Showing posts with label side effect. Show all posts
Showing posts with label side effect. Show all posts

Wednesday, March 03, 2010

On top of the world...


I'm having a very sleepy day. Each time I get up and think I'm done sleeping, it turns out I'm wrong and I have to go back to the sofa and sleep a few more hours and that is how I've been passing the time today. No cup of coffee has helped me get over it yet and I don't want to drink too much coffee, so I've switched to drinking cold milk. Tyke has been very accommodating and only wrecked the plant on the coffee table while I was asleep. That's the most damage he's done in all those hours and I couldn't even get mad about it. It wasn't his fault that he was left unsupervised and bored to tears.
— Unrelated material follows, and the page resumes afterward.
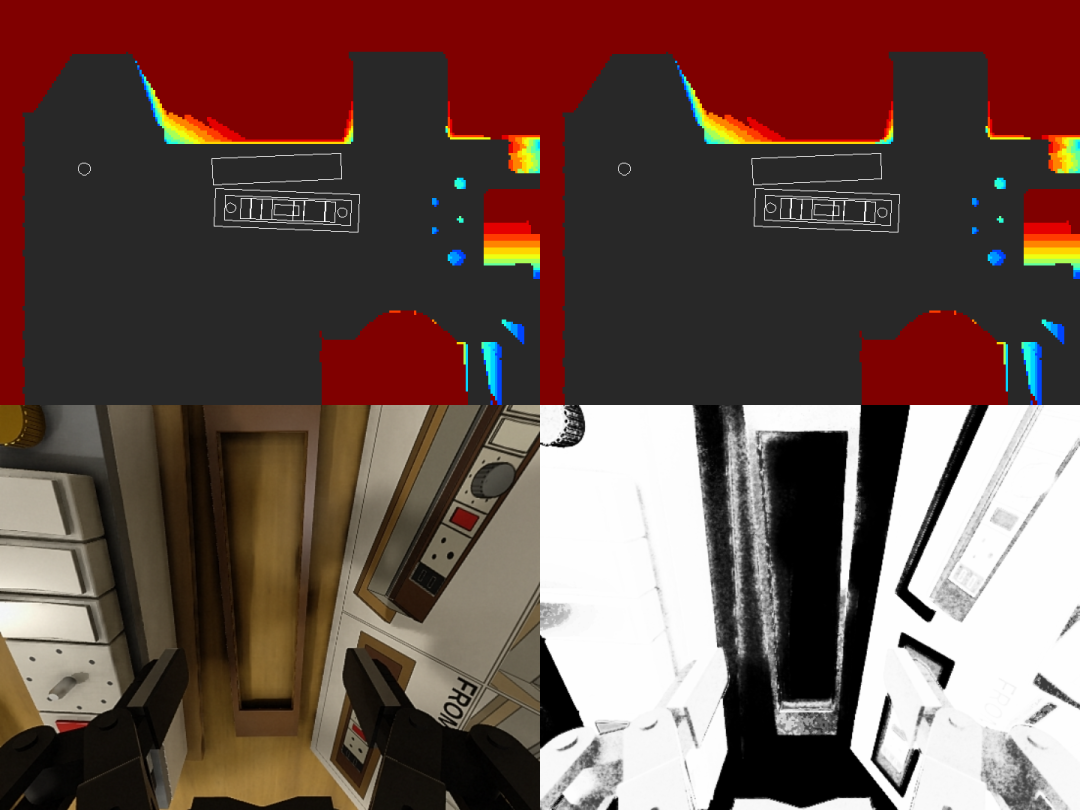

I'm trying to pull myself together now, but I'm still sitting here in my pajamas and bathrobe and I don't know when I'll get dressed or if I'll get dressed. If I hadn't just been sick, I'd say I was getting sick, but I know I'm not. It's purely psychological, this tiredness. Maybe it is in reaction to the excitement I've been feeling at the prospect of me quitting my medication and that playing such a large role in my life these past few days. The thought has consumed me.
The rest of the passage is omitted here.